Les difficultés à décrypter la stratégie russe, en raison entre autres de la dimension hybride de la guerre en Ukraine, font redouter à certains experts un scénario similaire à celui de la crise des missiles de Cuba, en 1962, lors de laquelle Russes et Américains avaient frôlé la catastrophe. « La différenciation offensive-défensive [était alors] au cœur d’une divergence d’interprétation entre grandes puissances », résume Olivier Zajec, directeur de l’Institut d’études de stratégie et de défense de l’université Jean-Moulin, à Lyon, dans une note publiée en janvier. En 1962, le président américain John F. Kennedy avait transmis au Kremlin une liste d’équipements « offensifs » à ne pas faire entrer ou à retirer de Cuba pour éviter la guerre. « Ce qui était périphérique et défensif pour Moscou était alors vital et offensif pour Washington », rappelle le spécialiste. Aujourd’hui, s’agissant du conflit en Ukraine, on observe exactement l’inverse.
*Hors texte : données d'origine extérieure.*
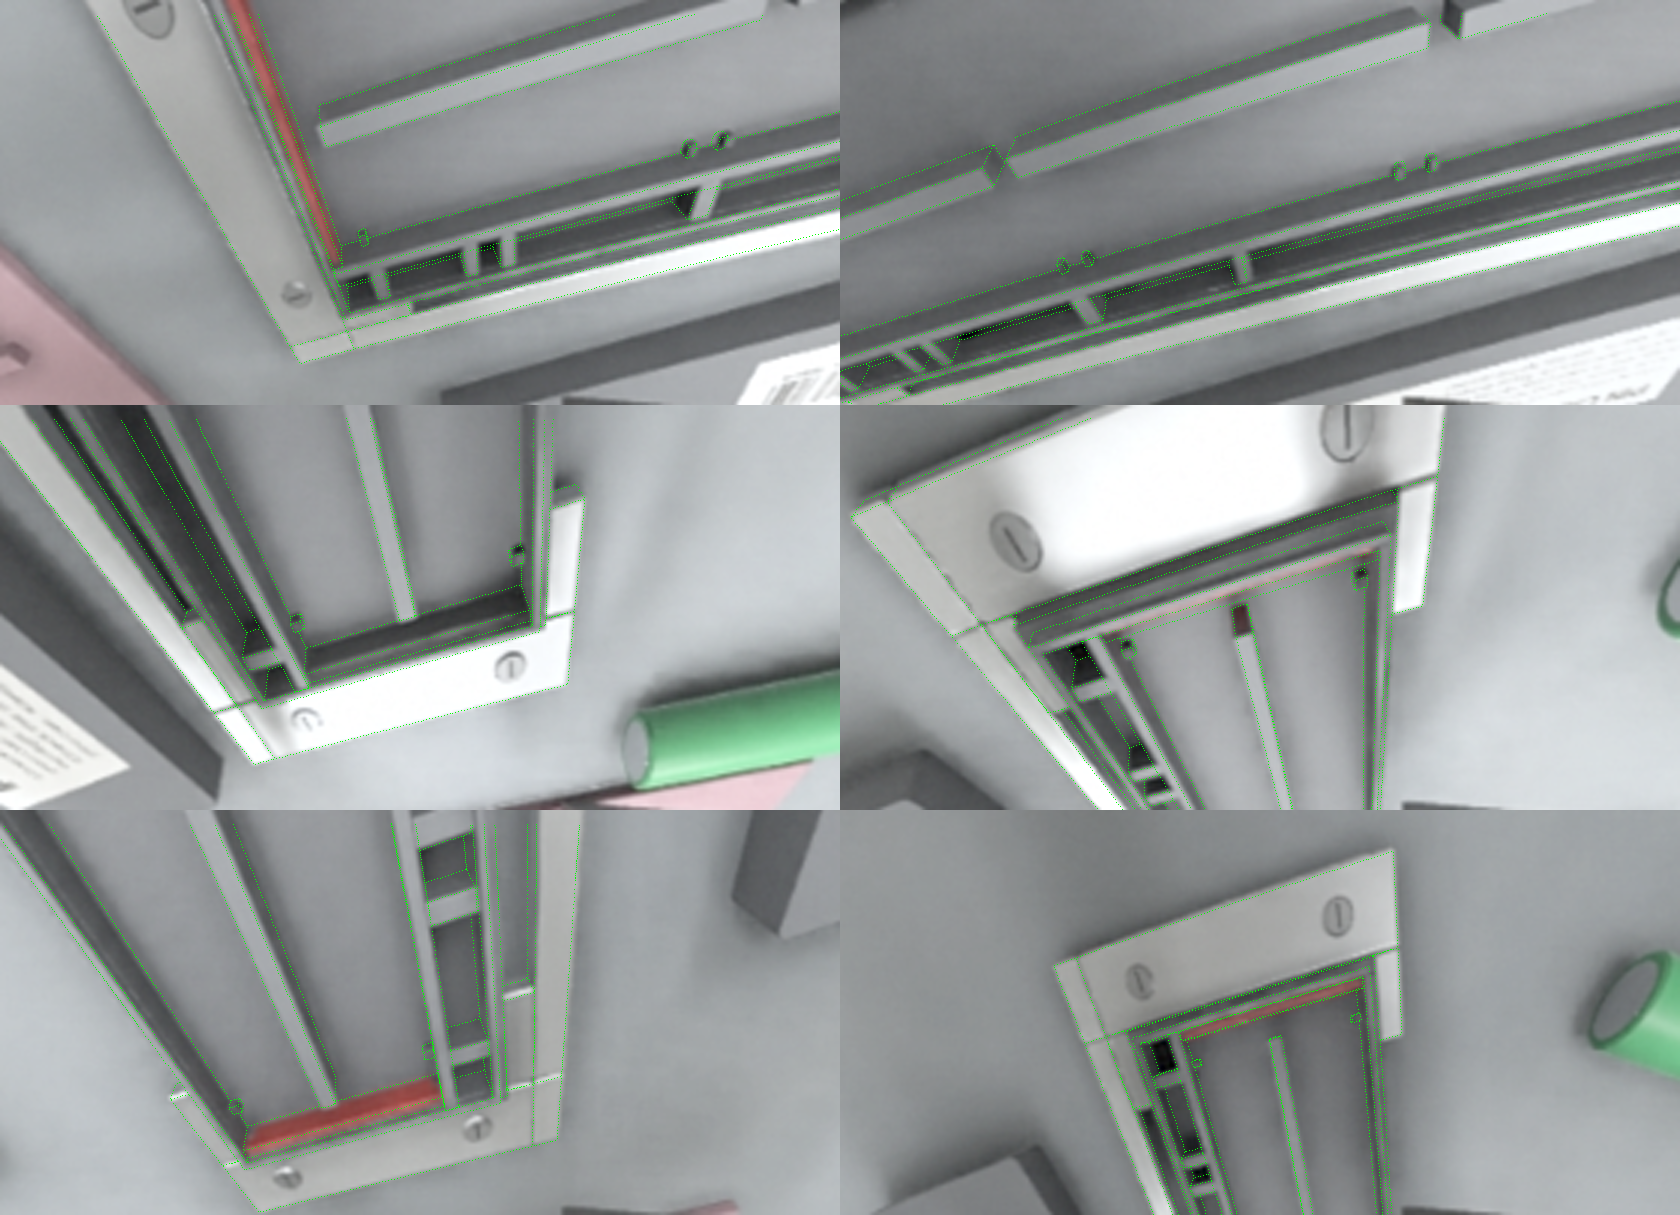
Il est enfin un domaine qui ne relève pas du militaire, mais qui a considérablement influé sur la conduite de la guerre. Pour garnir ses unités territoriales de brigades de volontaires, mais aussi pour doper son expertise technologique, l’armée ukrainienne a massivement eu recours aux civils. Ce choix, à rebours de celui des armées occidentales qui ont toutes peu ou prou mis fin à la conscription – à l’exception notable de la Finlande –, se révèle particulièrement efficace sur le terrain. Inspirée par ce modèle, la Suède, qui avait rétabli, en 2017, le service militaire obligatoire après l’avoir supprimé sept ans auparavant, développe aujourd’hui le devoir de défense civile, censé impliquer le plus grand nombre de ses citoyens. 

« L’armée ukrainienne réussit à extraire la quintessence des compétences de ses recrues, issues de toutes les professions, allant des camionneurs aux informaticiens. Elle s’appuie sur leurs compétences pour s’adapter de manière rapide à l’utilisation des technologies », juge Jan Joel Andersson, analyste à l’European Union Institute for Security Studies, un centre de réflexion spécialisé dans les questions de défense. Selon ce chercheur, c’est de cette manière que Kiev a pu déployer aussi vite des drones, ou maîtriser le réseau de satellites Starlink.

Par nature, la guerre n’est cependant jamais linéaire. Malgré toutes les questions militaires soulevées, depuis un an, par les combats en Ukraine, « il faut une forme de modestie et de prudence vis-à-vis de ce qui se passe en Ukraine », met en garde le général SchillD’autant que les Ukrainiens possèdent un avantage unique sur les Occidentaux. Mieux que quiconque, ils connaissent leurs adversaires russes, avec lesquels ils partagent non seulement une frontière, mais aussi une longue histoire.